Seb looked at the large double doors. Other than a slit down the middle, they had nothing. Neither can I.
Sparks caught up with the pair next, then Bruke, then finally Reyes.
“You’re not very fast,” Sparks said to the ex-marine, a sneer of derision on her small face.
“How about we focus on that thing, yeah?” Seb said, pointing at the lion creature. Still about twenty-five metres away, it was closing down on them fast. While he watched it, he noticed Sparks turn to look at the locked doors. If anyone could get them in there, it would be her.
The creature closed down on them.
Sparks stepped back from the doors and pointed up. “The electric panel’s up there.”
“You think you can get in if you have access to that?” Reyes said between gasps.
“Does a two-headed lion-dragon thing like humans for breakfast?”
“Huh?”
“Yes, dammit. But how can I get up there?”
About twenty metres of crumbling ruins between the group and the creature now. Seb’s heart sped, but before he could say anything, he heard Reyes say to Sparks, “Get on my back.”
“What? No! I’m not some kind of circus monkey.”
“I can climb up there. If you get on my back, I can still climb up there. You being so small and all.”
Fifteen metres away.
A slight pause—barely noticeable even with his world slowed down—Seb then listened to Sparks climb onto Reyes’ back, grumbling as she did so.
Ten metres between them and the lion. Seb briefly looked away from the creature to see Reyes start to climb the side of the structure. Although she found small cracks and crevices to cling on to, it looked like she moved up it as if her hands and feet stuck to the walls.
Before Seb could do anything about the creature, Bruke yelled, the primal sound lighting Seb’s skin with gooseflesh. To see his friend flipping out helped him relax. If only the stocky beast could turn it on at will. It would be wonderful to be able to rely on his talents.
A regular Jekyll and Hyde, when Bruke flipped into beast mode, nothing could stop him. As he charged forwards, Seb jumped aside so he didn’t get trampled.
Both Bruke and the creature met a few metres away and halted in front of one another.

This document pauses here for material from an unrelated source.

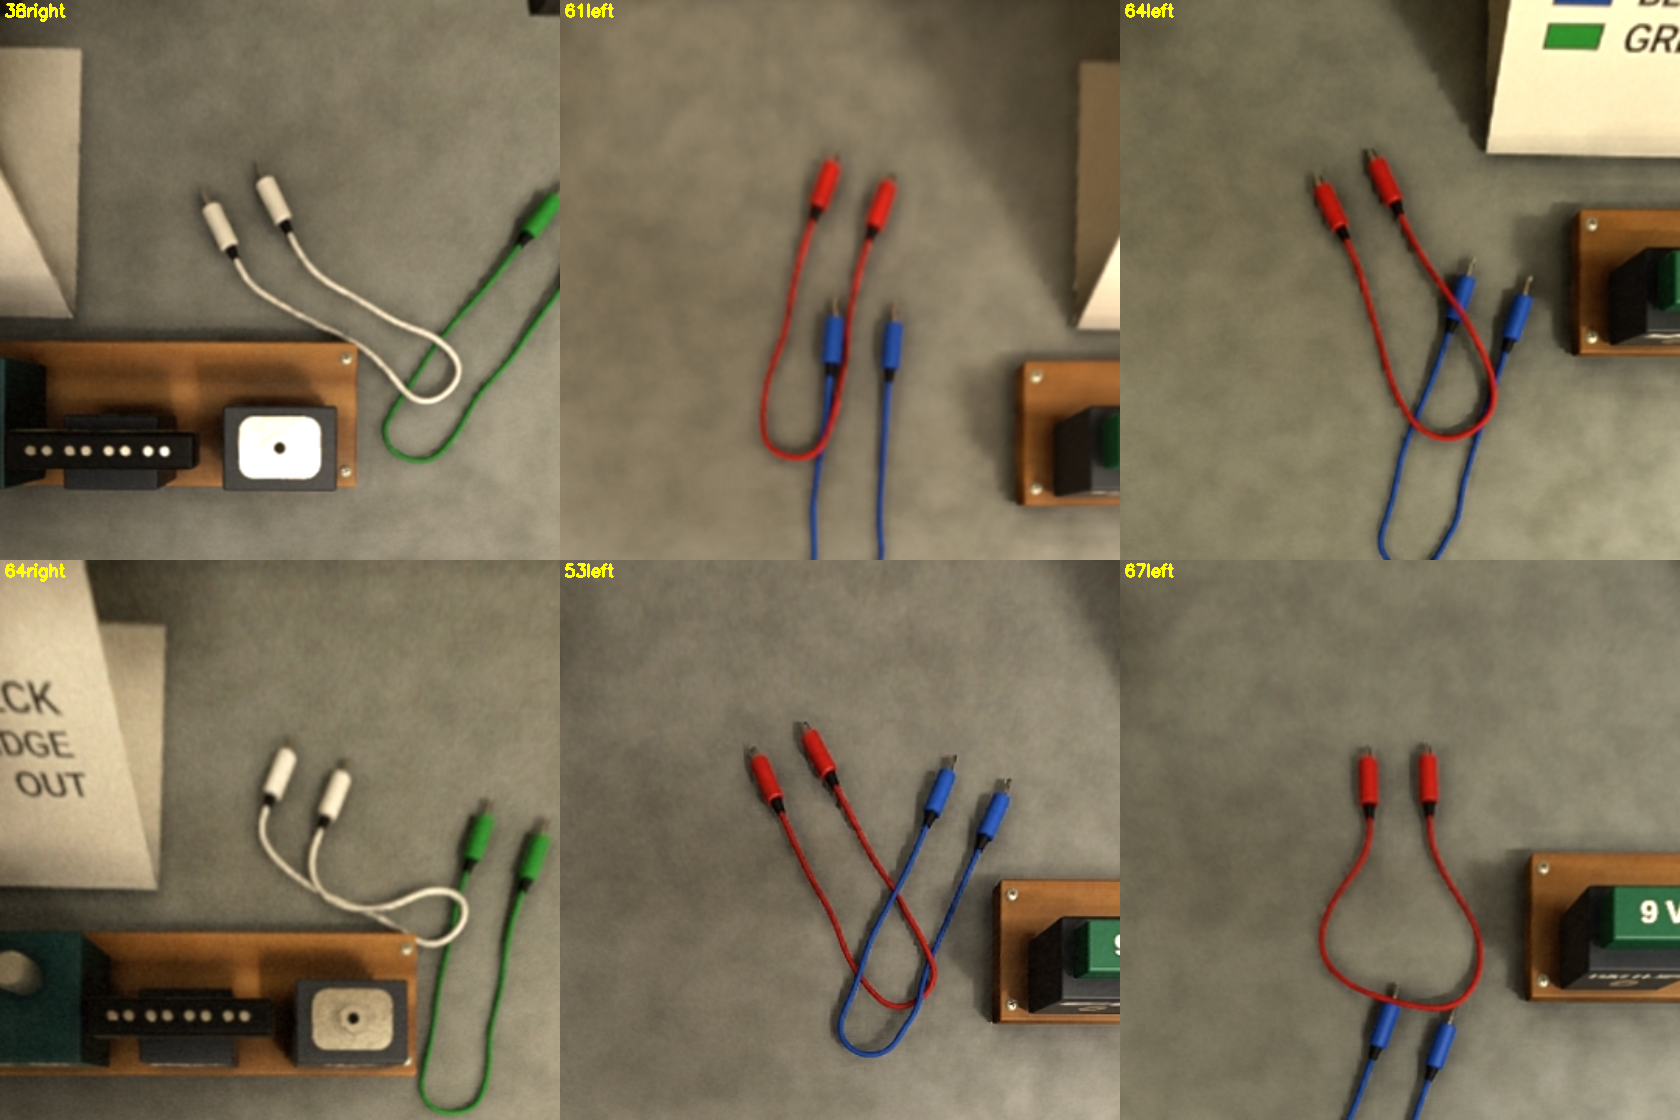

Despite dwarfing Bruke, some of the beast’s confidence had clearly left it. The aggression of seconds ago had been ever so slightly diluted in the face of Bruke’s fury.
The lion then leaped forward and Bruke’s yell turned into a roar. It rang louder than anything the mutant creature had managed so far.
The lion stopped again. Even Seb wouldn’t want to fight Bruke in his current frame of mind.
Then Bruke went off. A whirling mess of limbs, he charged at the lion, landing several blows, the beast flinching away from each one.
Mesmerised by the spectacle, Seb smiled when SA said, There’s something beautiful about Bruke in this state. Like watching a sadistic ballet.
Not that they could enjoy it for long. Bruke annihilated the creature, turning both of its noses into a pulpy mess. The lion head turned limp. Another blow and the dragon head did the same. The large body of the beast then fell sideways.
Seb opened his mouth to congratulate Bruke, but the sound of rolling thunder cut him short.
“Oh no,” Seb said, looking in the direction the first beast had come from. Seven more of them appeared. No way could Bruke take them all down. When he looked at SA, he saw she’d drawn her gun. Knives didn’t have the range. You think you can get them all?
No. I’ll try, but no.
I’m going to stand beside Bruke. However, before Seb could take off to aid his friend, Sparks called down to him.
“Here, have this.”
A look up at Sparks and Reyes, Seb saw they’d paused their climb and Sparks waved her blaster at him. She then tossed it down.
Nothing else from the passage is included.